Second, expressing a gene requires translation: making a protein using the instructions in the RNA. To see when protein was made, researchers use a clever trick (a trick whose invention won the Nobel Prize). As the protein of interest is made in the cell, it gets combined with a molecule of a protein called “Yellow Fluorescent Protein”, or YFP. True to its name, YFP glows yellow, so more of the specific protein means a brighter, yellower cell. Just like with RNA, this yellow glow can be measured, indicating anywhere from a few copies of the specific protein to thousands of copies.

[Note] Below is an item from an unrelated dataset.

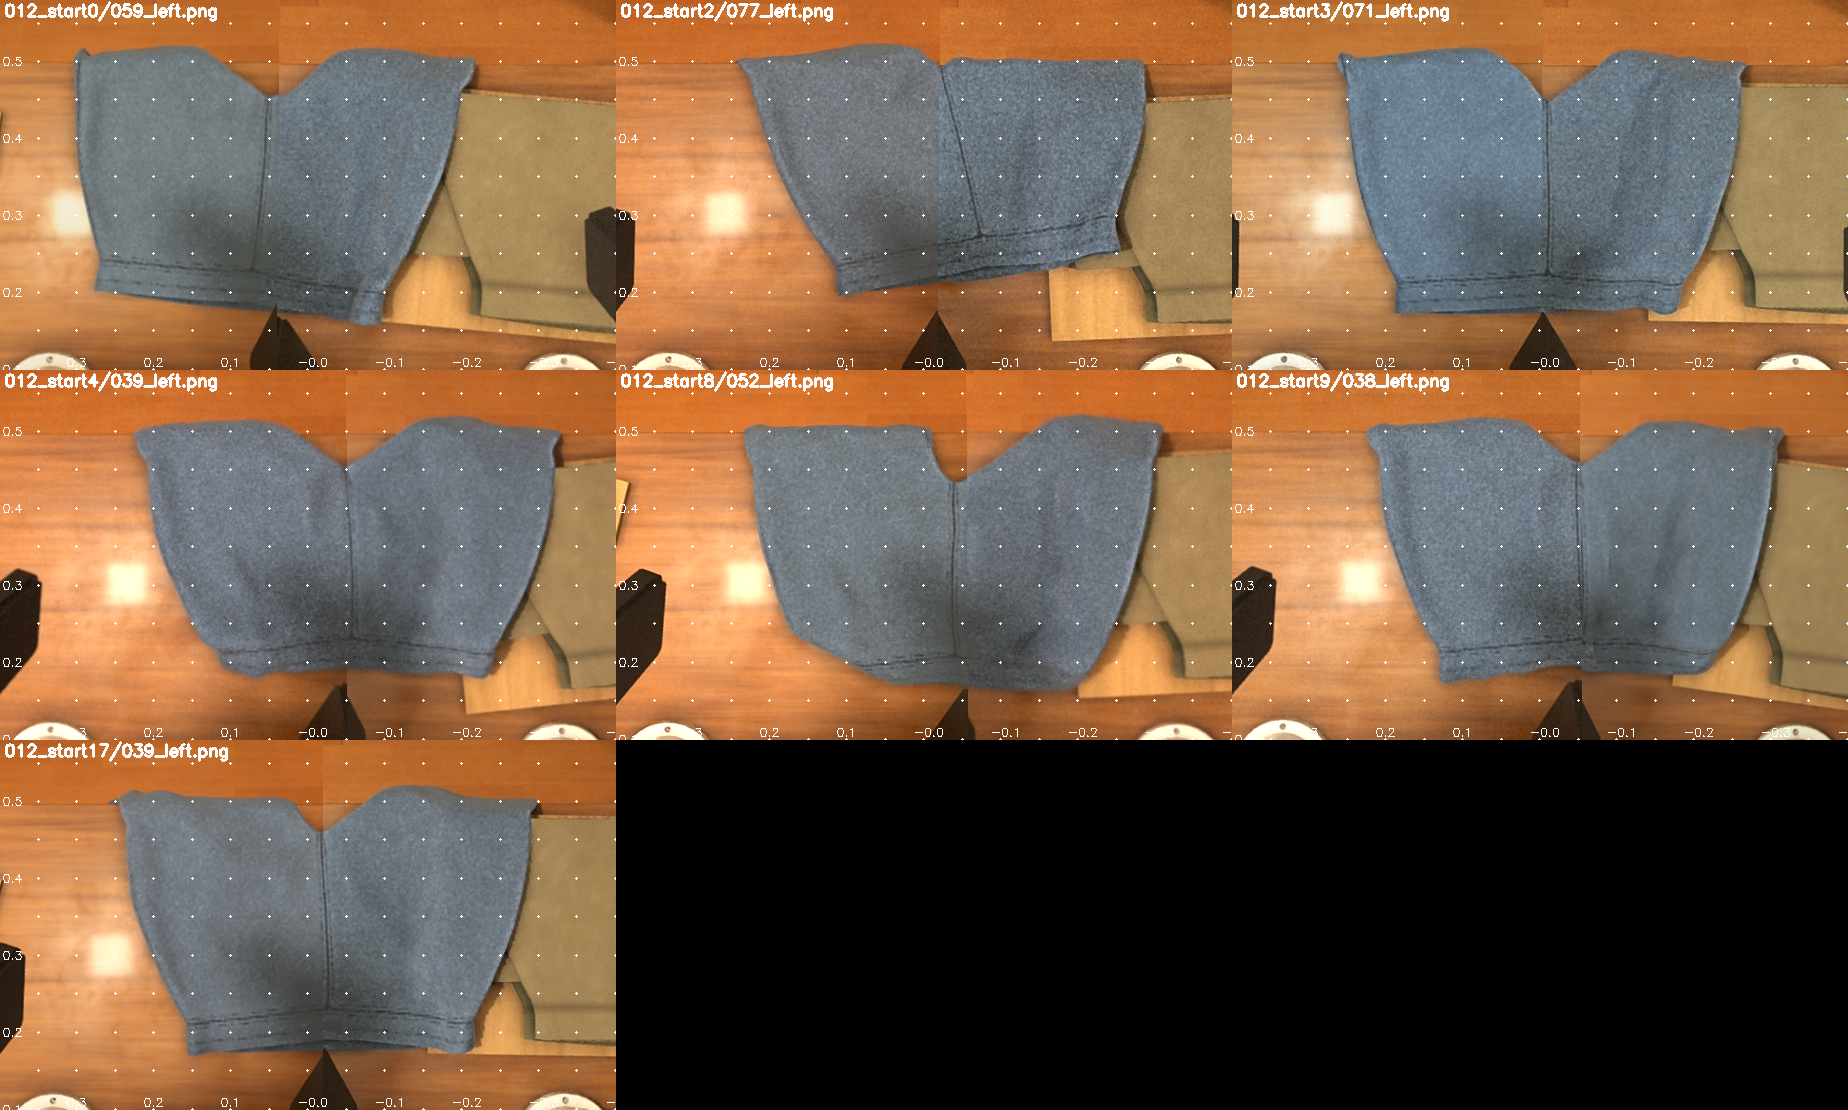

These techniques had already been used to examine expression of single genes in a cell; in a new study, researchers examined expression of over a thousand genes in single cells of the common bacterium E. coli. To do this, they used a over a thousand different lineages of E. coli, each with one gene modified so its protein would be attached to YFP. They then built a special microscope slide that would send each of these bacteria past a detector, one by one, over and over again. This is amazing. It was all done robotically—moving the cells, counting the cells, measuring fluorescence, calculating the number of fluorescent RNAs or proteins per cell, everything—at about 8,000 cells per minute.

Their data is more reassuring than it is surprising; this paper is more of a technological tour de force than a leap into the unknown. They confirm that a completely “average” cell is no more a reality than a completely average human. Instead, the number of copies of each protein per cell varied according to a mathematical distribution. Some proteins are well represented, with thousands of copies per cell, others a scarcely found in any cells at all:

The “average” cell has 500 copies of the Adk protein, 300, copies of the AtpD protein, and 1 copy of the YjiE protein. But, less than one cell in 10 is average for the Adk or AtpD proteins, and only a third of cells are average for the YjiE protein.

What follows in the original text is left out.